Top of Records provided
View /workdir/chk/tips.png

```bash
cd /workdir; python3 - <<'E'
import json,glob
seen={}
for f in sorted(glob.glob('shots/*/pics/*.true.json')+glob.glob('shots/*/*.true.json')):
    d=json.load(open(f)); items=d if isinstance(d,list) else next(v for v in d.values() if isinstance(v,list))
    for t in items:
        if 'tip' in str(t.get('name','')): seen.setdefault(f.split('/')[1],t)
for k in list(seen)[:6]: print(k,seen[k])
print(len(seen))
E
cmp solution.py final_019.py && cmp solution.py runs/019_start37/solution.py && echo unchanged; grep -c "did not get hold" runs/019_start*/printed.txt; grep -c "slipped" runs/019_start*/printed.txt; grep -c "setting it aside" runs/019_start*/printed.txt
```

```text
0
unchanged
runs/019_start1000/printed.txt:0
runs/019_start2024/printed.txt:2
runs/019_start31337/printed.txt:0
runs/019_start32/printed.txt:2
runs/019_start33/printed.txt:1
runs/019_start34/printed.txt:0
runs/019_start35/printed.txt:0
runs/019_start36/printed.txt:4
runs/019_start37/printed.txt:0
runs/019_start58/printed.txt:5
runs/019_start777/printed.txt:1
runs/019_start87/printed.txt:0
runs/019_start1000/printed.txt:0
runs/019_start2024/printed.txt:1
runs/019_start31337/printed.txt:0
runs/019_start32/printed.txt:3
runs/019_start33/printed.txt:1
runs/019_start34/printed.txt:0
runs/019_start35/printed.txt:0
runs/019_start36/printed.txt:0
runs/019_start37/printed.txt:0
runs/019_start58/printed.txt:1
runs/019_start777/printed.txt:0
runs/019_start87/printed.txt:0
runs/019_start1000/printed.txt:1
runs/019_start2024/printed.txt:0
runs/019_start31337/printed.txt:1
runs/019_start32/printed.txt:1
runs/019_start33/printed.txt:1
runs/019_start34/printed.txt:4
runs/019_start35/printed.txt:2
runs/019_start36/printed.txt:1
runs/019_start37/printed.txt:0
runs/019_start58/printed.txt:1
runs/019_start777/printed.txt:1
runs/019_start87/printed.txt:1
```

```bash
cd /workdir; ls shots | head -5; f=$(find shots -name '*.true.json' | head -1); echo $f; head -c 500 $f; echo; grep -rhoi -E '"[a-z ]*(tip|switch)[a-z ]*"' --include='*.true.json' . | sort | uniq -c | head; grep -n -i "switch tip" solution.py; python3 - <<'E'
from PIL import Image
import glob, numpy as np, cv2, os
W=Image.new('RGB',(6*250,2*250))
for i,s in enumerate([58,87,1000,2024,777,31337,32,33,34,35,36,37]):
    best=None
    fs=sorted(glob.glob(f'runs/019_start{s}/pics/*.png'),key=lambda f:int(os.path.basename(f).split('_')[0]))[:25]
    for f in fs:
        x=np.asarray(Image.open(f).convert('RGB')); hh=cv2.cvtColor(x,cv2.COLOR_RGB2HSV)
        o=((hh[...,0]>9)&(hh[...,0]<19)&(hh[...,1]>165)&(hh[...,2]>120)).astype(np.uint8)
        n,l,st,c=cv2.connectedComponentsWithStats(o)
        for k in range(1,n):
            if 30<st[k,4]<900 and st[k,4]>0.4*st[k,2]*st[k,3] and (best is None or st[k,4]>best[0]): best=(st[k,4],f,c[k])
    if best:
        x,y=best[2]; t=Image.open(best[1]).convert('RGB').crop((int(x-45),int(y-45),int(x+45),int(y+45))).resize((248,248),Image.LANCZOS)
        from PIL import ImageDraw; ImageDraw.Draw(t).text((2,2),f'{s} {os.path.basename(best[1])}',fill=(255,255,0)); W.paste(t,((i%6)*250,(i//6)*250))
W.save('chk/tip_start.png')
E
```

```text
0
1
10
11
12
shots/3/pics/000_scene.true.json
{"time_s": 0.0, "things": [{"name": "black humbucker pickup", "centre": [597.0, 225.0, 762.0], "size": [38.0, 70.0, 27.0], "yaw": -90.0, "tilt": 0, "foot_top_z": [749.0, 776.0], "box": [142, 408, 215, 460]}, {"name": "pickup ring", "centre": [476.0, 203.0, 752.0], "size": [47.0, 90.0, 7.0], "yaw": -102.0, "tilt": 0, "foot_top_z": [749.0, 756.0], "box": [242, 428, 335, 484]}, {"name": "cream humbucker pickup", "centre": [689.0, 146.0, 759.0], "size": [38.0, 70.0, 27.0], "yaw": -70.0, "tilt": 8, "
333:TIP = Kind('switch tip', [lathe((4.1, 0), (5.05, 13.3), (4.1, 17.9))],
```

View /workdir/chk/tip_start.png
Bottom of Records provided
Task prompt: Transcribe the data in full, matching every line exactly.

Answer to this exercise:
View /workdir/chk/tips.png

```bash
cd /workdir; python3 - <<'E'
import json,glob
seen={}
for f in sorted(glob.glob('shots/*/pics/*.true.json')+glob.glob('shots/*/*.true.json')):
    d=json.load(open(f)); items=d if isinstance(d,list) else next(v for v in d.values() if isinstance(v,list))
    for t in items:
        if 'tip' in str(t.get('name','')): seen.setdefault(f.split('/')[1],t)
for k in list(seen)[:6]: print(k,seen[k])
print(len(seen))
E
cmp solution.py final_019.py && cmp solution.py runs/019_start37/solution.py && echo unchanged; grep -c "did not get hold" runs/019_start*/printed.txt; grep -c "slipped" runs/019_start*/printed.txt; grep -c "setting it aside" runs/019_start*/printed.txt
```

```text
0
unchanged
runs/019_start1000/printed.txt:0
runs/019_start2024/printed.txt:2
runs/019_start31337/printed.txt:0
runs/019_start32/printed.txt:2
runs/019_start33/printed.txt:1
runs/019_start34/printed.txt:0
runs/019_start35/printed.txt:0
runs/019_start36/printed.txt:4
runs/019_start37/printed.txt:0
runs/019_start58/printed.txt:5
runs/019_start777/printed.txt:1
runs/019_start87/printed.txt:0
runs/019_start1000/printed.txt:0
runs/019_start2024/printed.txt:1
runs/019_start31337/printed.txt:0
runs/019_start32/printed.txt:3
runs/019_start33/printed.txt:1
runs/019_start34/printed.txt:0
runs/019_start35/printed.txt:0
runs/019_start36/printed.txt:0
runs/019_start37/printed.txt:0
runs/019_start58/printed.txt:1
runs/019_start777/printed.txt:0
runs/019_start87/printed.txt:0
runs/019_start1000/printed.txt:1
runs/019_start2024/printed.txt:0
runs/019_start31337/printed.txt:1
runs/019_start32/printed.txt:1
runs/019_start33/printed.txt:1
runs/019_start34/printed.txt:4
runs/019_start35/printed.txt:2
runs/019_start36/printed.txt:1
runs/019_start37/printed.txt:0
runs/019_start58/printed.txt:1
runs/019_start777/printed.txt:1
runs/019_start87/printed.txt:1
```

```bash
cd /workdir; ls shots | head -5; f=$(find shots -name '*.true.json' | head -1); echo $f; head -c 500 $f; echo; grep -rhoi -E '"[a-z ]*(tip|switch)[a-z ]*"' --include='*.true.json' . | sort | uniq -c | head; grep -n -i "switch tip" solution.py; python3 - <<'E'
from PIL import Image
import glob, numpy as np, cv2, os
W=Image.new('RGB',(6*250,2*250))
for i,s in enumerate([58,87,1000,2024,777,31337,32,33,34,35,36,37]):
    best=None
    fs=sorted(glob.glob(f'runs/019_start{s}/pics/*.png'),key=lambda f:int(os.path.basename(f).split('_')[0]))[:25]
    for f in fs:
        x=np.asarray(Image.open(f).convert('RGB')); hh=cv2.cvtColor(x,cv2.COLOR_RGB2HSV)
        o=((hh[...,0]>9)&(hh[...,0]<19)&(hh[...,1]>165)&(hh[...,2]>120)).astype(np.uint8)
        n,l,st,c=cv2.connectedComponentsWithStats(o)
        for k in range(1,n):
            if 30<st[k,4]<900 and st[k,4]>0.4*st[k,2]*st[k,3] and (best is None or st[k,4]>best[0]): best=(st[k,4],f,c[k])
    if best:
        x,y=best[2]; t=Image.open(best[1]).convert('RGB').crop((int(x-45),int(y-45),int(x+45),int(y+45))).resize((248,248),Image.LANCZOS)
        from PIL import ImageDraw; ImageDraw.Draw(t).text((2,2),f'{s} {os.path.basename(best[1])}',fill=(255,255,0)); W.paste(t,((i%6)*250,(i//6)*250))
W.save('chk/tip_start.png')
E
```

```text
0
1
10
11
12
shots/3/pics/000_scene.true.json
{"time_s": 0.0, "things": [{"name": "black humbucker pickup", "centre": [597.0, 225.0, 762.0], "size": [38.0, 70.0, 27.0], "yaw": -90.0, "tilt": 0, "foot_top_z": [749.0, 776.0], "box": [142, 408, 215, 460]}, {"name": "pickup ring", "centre": [476.0, 203.0, 752.0], "size": [47.0, 90.0, 7.0], "yaw": -102.0, "tilt": 0, "foot_top_z": [749.0, 756.0], "box": [242, 428, 335, 484]}, {"name": "cream humbucker pickup", "centre": [689.0, 146.0, 759.0], "size": [38.0, 70.0, 27.0], "yaw": -70.0, "tilt": 8, "
333:TIP = Kind('switch tip', [lathe((4.1, 0), (5.05, 13.3), (4.1, 17.9))],
```

View /workdir/chk/tip_start.png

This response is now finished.